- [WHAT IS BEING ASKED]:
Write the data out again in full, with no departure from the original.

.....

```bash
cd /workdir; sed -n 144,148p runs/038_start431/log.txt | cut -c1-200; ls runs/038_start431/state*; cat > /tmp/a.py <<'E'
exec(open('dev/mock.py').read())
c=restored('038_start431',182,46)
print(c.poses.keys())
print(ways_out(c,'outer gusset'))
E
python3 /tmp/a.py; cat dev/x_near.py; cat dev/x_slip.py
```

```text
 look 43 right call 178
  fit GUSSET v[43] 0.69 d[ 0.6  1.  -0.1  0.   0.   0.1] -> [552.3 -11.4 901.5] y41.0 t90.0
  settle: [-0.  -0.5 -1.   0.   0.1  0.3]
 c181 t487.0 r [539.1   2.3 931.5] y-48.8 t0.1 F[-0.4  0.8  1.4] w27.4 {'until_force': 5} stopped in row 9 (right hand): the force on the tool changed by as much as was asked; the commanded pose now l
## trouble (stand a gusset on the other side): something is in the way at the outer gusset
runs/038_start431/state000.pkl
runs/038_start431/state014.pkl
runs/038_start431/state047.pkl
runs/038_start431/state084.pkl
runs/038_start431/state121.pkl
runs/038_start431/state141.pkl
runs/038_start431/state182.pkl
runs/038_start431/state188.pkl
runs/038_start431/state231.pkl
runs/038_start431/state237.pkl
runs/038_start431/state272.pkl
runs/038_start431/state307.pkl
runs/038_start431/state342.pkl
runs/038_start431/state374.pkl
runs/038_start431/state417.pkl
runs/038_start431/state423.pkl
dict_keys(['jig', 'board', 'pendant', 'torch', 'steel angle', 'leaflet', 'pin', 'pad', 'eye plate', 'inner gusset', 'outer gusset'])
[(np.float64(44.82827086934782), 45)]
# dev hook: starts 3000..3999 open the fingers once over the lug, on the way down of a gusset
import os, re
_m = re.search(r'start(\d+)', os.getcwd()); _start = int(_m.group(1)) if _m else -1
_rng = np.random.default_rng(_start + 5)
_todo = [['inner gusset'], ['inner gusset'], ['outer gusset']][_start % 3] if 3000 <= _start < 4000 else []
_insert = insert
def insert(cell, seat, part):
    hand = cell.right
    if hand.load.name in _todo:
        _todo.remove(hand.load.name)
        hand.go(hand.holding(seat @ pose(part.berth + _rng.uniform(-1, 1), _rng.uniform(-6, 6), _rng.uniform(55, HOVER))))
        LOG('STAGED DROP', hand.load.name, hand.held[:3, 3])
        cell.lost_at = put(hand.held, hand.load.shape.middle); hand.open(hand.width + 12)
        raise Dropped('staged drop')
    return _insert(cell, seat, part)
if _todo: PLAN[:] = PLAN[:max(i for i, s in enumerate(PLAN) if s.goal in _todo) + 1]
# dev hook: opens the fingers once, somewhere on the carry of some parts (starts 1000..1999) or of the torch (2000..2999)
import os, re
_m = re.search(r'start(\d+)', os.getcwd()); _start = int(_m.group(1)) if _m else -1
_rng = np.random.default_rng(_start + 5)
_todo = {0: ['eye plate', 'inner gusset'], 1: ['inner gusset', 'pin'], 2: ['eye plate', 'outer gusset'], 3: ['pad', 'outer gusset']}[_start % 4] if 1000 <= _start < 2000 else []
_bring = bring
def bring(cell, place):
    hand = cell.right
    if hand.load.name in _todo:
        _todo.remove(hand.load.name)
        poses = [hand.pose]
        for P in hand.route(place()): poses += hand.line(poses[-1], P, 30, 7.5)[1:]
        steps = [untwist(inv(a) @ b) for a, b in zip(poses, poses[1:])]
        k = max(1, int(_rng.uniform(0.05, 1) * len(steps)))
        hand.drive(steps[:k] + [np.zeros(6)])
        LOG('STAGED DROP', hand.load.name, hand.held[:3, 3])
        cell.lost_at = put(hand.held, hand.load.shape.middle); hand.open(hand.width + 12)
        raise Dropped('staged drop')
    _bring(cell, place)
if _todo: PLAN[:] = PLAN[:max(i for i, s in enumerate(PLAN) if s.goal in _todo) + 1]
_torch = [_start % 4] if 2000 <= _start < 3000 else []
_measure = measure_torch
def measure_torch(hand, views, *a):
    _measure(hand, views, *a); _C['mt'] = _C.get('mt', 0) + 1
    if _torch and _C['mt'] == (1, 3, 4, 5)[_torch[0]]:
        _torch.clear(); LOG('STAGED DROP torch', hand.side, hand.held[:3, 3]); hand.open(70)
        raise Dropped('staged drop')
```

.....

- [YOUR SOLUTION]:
```bash
cd /workdir; sed -n 144,148p runs/038_start431/log.txt | cut -c1-200; ls runs/038_start431/state*; cat > /tmp/a.py <<'E'
exec(open('dev/mock.py').read())
c=restored('038_start431',182,46)
print(c.poses.keys())
print(ways_out(c,'outer gusset'))
E
python3 /tmp/a.py; cat dev/x_near.py; cat dev/x_slip.py
```

```text
 look 43 right call 178
  fit GUSSET v[43] 0.69 d[ 0.6  1.  -0.1  0.   0.   0.1] -> [552.3 -11.4 901.5] y41.0 t90.0
  settle: [-0.  -0.5 -1.   0.   0.1  0.3]
 c181 t487.0 r [539.1   2.3 931.5] y-48.8 t0.1 F[-0.4  0.8  1.4] w27.4 {'until_force': 5} stopped in row 9 (right hand): the force on the tool changed by as much as was asked; the commanded pose now l
## trouble (stand a gusset on the other side): something is in the way at the outer gusset
runs/038_start431/state000.pkl
runs/038_start431/state014.pkl
runs/038_start431/state047.pkl
runs/038_start431/state084.pkl
runs/038_start431/state121.pkl
runs/038_start431/state141.pkl
runs/038_start431/state182.pkl
runs/038_start431/state188.pkl
runs/038_start431/state231.pkl
runs/038_start431/state237.pkl
runs/038_start431/state272.pkl
runs/038_start431/state307.pkl
runs/038_start431/state342.pkl
runs/038_start431/state374.pkl
runs/038_start431/state417.pkl
runs/038_start431/state423.pkl
dict_keys(['jig', 'board', 'pendant', 'torch', 'steel angle', 'leaflet', 'pin', 'pad', 'eye plate', 'inner gusset', 'outer gusset'])
[(np.float64(44.82827086934782), 45)]
# dev hook: starts 3000..3999 open the fingers once over the lug, on the way down of a gusset
import os, re
_m = re.search(r'start(\d+)', os.getcwd()); _start = int(_m.group(1)) if _m else -1
_rng = np.random.default_rng(_start + 5)
_todo = [['inner gusset'], ['inner gusset'], ['outer gusset']][_start % 3] if 3000 <= _start < 4000 else []
_insert = insert
def insert(cell, seat, part):
    hand = cell.right
    if hand.load.name in _todo:
        _todo.remove(hand.load.name)
        hand.go(hand.holding(seat @ pose(part.berth + _rng.uniform(-1, 1), _rng.uniform(-6, 6), _rng.uniform(55, HOVER))))
        LOG('STAGED DROP', hand.load.name, hand.held[:3, 3])
        cell.lost_at = put(hand.held, hand.load.shape.middle); hand.open(hand.width + 12)
        raise Dropped('staged drop')
    return _insert(cell, seat, part)
if _todo: PLAN[:] = PLAN[:max(i for i, s in enumerate(PLAN) if s.goal in _todo) + 1]
# dev hook: opens the fingers once, somewhere on the carry of some parts (starts 1000..1999) or of the torch (2000..2999)
import os, re
_m = re.search(r'start(\d+)', os.getcwd()); _start = int(_m.group(1)) if _m else -1
_rng = np.random.default_rng(_start + 5)
_todo = {0: ['eye plate', 'inner gusset'], 1: ['inner gusset', 'pin'], 2: ['eye plate', 'outer gusset'], 3: ['pad', 'outer gusset']}[_start % 4] if 1000 <= _start < 2000 else []
_bring = bring
def bring(cell, place):
    hand = cell.right
    if hand.load.name in _todo:
        _todo.remove(hand.load.name)
        poses = [hand.pose]
        for P in hand.route(place()): poses += hand.line(poses[-1], P, 30, 7.5)[1:]
        steps = [untwist(inv(a) @ b) for a, b in zip(poses, poses[1:])]
        k = max(1, int(_rng.uniform(0.05, 1) * len(steps)))
        hand.drive(steps[:k] + [np.zeros(6)])
        LOG('STAGED DROP', hand.load.name, hand.held[:3, 3])
        cell.lost_at = put(hand.held, hand.load.shape.middle); hand.open(hand.width + 12)
        raise Dropped('staged drop')
    _bring(cell, place)
if _todo: PLAN[:] = PLAN[:max(i for i, s in enumerate(PLAN) if s.goal in _todo) + 1]
_torch = [_start % 4] if 2000 <= _start < 3000 else []
_measure = measure_torch
def measure_torch(hand, views, *a):
    _measure(hand, views, *a); _C['mt'] = _C.get('mt', 0) + 1
    if _torch and _C['mt'] == (1, 3, 4, 5)[_torch[0]]:
        _torch.clear(); LOG('STAGED DROP torch', hand.side, hand.held[:3, 3]); hand.open(70)
        raise Dropped('staged drop')
```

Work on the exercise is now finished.